Tyler Rollins Fine Art is pleased to present finding one’s shadow in ruins and rubble, a solo exhibition of new works by Tiffany Chung. One of Vietnam’s most prominent and internationally active contemporary artists, Chung is currently presenting her Syria Project in the Venice Biennale as part of the exhibition All the World’s Futures, curated by Okwui Enwezor (May 9 – Nov. 22, 2015). Opening on April 16, finding one’s shadow in ruins and rubble marks her fourth solo exhibition with the gallery, and features multi-media works relating to the lingering effects of three natural and manmade disasters: the 1995 earthquake that devastated Kobe, Japan; the current conflict in Syria; and the battlefields of the Vietnam War. These separate yet intertwined components reflect the artist’s long-term research into geographical shifts in countries that were traumatized by war, human destruction, or natural disaster, with a particular focus on the growth, decline, or disappearance of towns and cities, and related issues of urban development, environmental catastrophe, and humanitarian crisis.
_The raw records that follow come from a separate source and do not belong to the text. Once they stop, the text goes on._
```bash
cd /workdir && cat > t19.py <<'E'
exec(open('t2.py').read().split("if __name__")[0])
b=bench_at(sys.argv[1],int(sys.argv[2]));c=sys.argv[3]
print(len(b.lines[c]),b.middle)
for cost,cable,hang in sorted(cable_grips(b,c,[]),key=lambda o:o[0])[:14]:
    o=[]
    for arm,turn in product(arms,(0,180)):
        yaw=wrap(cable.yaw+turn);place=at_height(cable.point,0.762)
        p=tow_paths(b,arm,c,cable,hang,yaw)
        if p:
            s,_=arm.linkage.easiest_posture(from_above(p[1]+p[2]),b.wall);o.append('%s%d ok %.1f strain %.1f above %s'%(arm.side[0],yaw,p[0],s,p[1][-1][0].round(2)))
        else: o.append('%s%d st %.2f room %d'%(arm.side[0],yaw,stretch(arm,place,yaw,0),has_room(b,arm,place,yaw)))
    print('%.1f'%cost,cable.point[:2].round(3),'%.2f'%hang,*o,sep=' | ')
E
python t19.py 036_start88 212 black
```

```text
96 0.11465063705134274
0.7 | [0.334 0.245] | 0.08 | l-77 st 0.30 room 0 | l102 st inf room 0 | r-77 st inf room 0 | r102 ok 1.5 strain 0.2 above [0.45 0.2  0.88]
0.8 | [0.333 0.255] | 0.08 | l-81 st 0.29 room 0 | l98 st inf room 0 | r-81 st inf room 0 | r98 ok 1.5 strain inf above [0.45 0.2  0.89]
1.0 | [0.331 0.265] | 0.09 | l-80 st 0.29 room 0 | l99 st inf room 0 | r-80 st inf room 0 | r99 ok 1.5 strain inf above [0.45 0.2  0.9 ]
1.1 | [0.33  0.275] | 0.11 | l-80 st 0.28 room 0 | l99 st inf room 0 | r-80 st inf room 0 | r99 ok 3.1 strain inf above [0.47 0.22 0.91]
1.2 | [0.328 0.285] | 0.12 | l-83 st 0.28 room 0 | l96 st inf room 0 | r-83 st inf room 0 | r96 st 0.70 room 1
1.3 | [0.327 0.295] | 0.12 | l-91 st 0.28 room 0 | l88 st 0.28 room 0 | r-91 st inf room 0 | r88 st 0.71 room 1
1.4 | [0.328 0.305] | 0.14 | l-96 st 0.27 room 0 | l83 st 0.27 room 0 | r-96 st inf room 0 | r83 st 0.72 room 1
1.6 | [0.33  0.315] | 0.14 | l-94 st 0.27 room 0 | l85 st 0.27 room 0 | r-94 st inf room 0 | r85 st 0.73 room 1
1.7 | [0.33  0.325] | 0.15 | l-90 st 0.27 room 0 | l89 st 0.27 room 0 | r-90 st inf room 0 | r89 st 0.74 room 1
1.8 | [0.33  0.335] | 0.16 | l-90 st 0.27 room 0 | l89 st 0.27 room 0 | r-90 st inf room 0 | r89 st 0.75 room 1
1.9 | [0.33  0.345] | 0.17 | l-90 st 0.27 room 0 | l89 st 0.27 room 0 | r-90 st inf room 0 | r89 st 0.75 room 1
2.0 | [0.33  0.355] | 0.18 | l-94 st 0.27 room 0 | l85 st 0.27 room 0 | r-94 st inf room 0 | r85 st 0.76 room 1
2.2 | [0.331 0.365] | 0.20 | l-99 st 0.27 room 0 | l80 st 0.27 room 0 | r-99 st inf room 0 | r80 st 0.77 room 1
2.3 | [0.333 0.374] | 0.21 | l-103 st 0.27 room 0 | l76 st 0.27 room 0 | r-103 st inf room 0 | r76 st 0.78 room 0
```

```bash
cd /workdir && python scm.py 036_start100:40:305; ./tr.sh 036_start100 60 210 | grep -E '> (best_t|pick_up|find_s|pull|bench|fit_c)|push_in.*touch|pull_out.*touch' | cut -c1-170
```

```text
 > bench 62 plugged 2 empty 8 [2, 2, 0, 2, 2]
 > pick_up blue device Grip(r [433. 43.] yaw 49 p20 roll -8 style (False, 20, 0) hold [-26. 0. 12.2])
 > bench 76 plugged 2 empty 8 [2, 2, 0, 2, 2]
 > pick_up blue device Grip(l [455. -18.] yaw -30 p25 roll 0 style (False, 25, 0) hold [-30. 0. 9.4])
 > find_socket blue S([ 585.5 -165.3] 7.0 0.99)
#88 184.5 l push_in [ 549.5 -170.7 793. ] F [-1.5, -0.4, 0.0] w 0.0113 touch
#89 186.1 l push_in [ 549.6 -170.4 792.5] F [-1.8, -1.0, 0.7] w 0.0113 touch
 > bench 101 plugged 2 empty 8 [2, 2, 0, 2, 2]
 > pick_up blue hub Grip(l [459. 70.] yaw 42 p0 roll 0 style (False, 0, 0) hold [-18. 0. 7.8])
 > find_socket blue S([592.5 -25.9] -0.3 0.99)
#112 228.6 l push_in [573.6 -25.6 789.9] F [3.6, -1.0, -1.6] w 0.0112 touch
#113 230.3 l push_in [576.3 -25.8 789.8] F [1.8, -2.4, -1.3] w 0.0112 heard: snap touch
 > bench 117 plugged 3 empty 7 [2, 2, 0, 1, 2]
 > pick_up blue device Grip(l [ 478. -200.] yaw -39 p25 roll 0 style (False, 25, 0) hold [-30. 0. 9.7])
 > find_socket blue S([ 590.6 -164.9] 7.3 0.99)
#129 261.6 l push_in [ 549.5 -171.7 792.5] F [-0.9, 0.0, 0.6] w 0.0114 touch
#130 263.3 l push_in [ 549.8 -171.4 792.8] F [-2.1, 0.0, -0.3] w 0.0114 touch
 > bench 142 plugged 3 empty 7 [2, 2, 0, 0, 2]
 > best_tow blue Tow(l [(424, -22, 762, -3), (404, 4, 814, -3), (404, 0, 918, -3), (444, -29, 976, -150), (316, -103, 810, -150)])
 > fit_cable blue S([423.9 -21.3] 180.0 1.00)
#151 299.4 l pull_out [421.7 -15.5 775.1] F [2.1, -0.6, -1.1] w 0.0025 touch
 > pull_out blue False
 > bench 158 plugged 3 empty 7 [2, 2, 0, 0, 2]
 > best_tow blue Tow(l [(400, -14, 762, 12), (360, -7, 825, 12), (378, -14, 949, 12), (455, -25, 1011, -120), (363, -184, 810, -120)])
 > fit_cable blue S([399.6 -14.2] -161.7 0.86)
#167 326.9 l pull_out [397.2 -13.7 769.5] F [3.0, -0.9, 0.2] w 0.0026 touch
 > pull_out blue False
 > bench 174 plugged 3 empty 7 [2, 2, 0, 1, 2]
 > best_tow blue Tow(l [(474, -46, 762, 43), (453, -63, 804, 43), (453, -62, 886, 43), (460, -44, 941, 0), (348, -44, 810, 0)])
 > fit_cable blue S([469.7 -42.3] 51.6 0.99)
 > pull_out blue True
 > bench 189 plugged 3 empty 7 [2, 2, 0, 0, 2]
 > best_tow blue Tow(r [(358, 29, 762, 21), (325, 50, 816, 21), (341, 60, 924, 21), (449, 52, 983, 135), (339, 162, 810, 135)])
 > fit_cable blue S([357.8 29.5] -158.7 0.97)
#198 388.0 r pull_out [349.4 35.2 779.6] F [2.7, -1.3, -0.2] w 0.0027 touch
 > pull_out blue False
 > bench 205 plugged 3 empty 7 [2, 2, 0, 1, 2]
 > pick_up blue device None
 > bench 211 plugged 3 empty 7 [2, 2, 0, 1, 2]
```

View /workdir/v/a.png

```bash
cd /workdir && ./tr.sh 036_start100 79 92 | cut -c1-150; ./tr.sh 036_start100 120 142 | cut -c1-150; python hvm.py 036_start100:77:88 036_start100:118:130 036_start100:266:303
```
The exhibition features work perhaps the most explicitly linked to the artist’s biography, or rather, that of her father, a former pilot for the South Vietnamese Air Force. Archival fragments relating to his wartime experiences are juxtaposed with Chung’s current investigations of disused and ruined airstrips scattered about southern Vietnam. Chung’s project relating to the massive destruction in Kobe, Japan, a country in which she has worked extensively for many years, is also informed by the notion of contemporary ruins, as related through archival video and photography as well as her characteristic map drawings. These meticulously detailed works involve a complex layering of topographies from different historical periods, interweaving historical and geologic events, as well as spatial and sociopolitical changes, with future predictions and utopian visions. The exhibition also incorporates elements from Chung’s ongoing research into the current civil war in Syria, with its enormous urban destruction and spiraling refugee crisis. She presents a new installation of light boxes, arranged like a chaotic cityscape, showing haunting images of the contemporary ruins of the Syrian city Homs, a poignant meditation on loss and shattered polity.
Based in Saigon (Ho Chi Minh City), Chung holds an MFA from the University of California, Santa Barbara (2000) and a BFA from California State University, Long Beach (1998). She was awarded the Sharjah Biennial Artist Prize in 2013. Selected museum exhibitions and biennials include: My Voice Would Reach You, Museum of Fine Arts, Houston (2014); Residual: Disrupted Choreographies, Carré d’Art, Nîmes, France (2014); THREADS, Museum Arnhem, Netherlands (2014); California Pacific Triennial, Newport Beach (2013); Asia Pacific Triennial, Brisbane, Australia (2012); Six Lines of Flight, San Francisco Museum of Modern Art (2012); The Map as Art, Kemper Museum of Contemporary Art, Kansas City (2012); PANORAMA, Singapore Art Museum (2012); Kuandu Biennale, Kuandu Museum of Fine Arts, Taipei, Taiwan (2012); Singapore Biennale (2011); Roving Eye, Sorlandets Kunstmuseum, Norway (2011); Atopia: Art and City in the 21st Century, Centre de Cultura Conteporània de Barcelona, Spain (2010); The River Project, Campbelltown Arts Centre, Australia (2010); Incheon International Women Artists’ Biennale, Korea (2009); transPOP: Korea Vietnam Remix, Yerba Buena Center for the Arts, San Francisco (2008) and Arko Museum, Seoul, Korea (2007); Fukuoka Triennale, Japan (2005). Chung’s solo exhibitions include: Tiffany Chung, Lieu-Commun, Toulouse, France (2014); Fukagawa Shokudo, Fukagawa Tokyo Modan Kan, Tokyo, Japan (2011); and at Tyler Rollins Fine Art, TOMORROW ISN’T HERE (2012), scratching the walls of memory (2010) and Play (2008).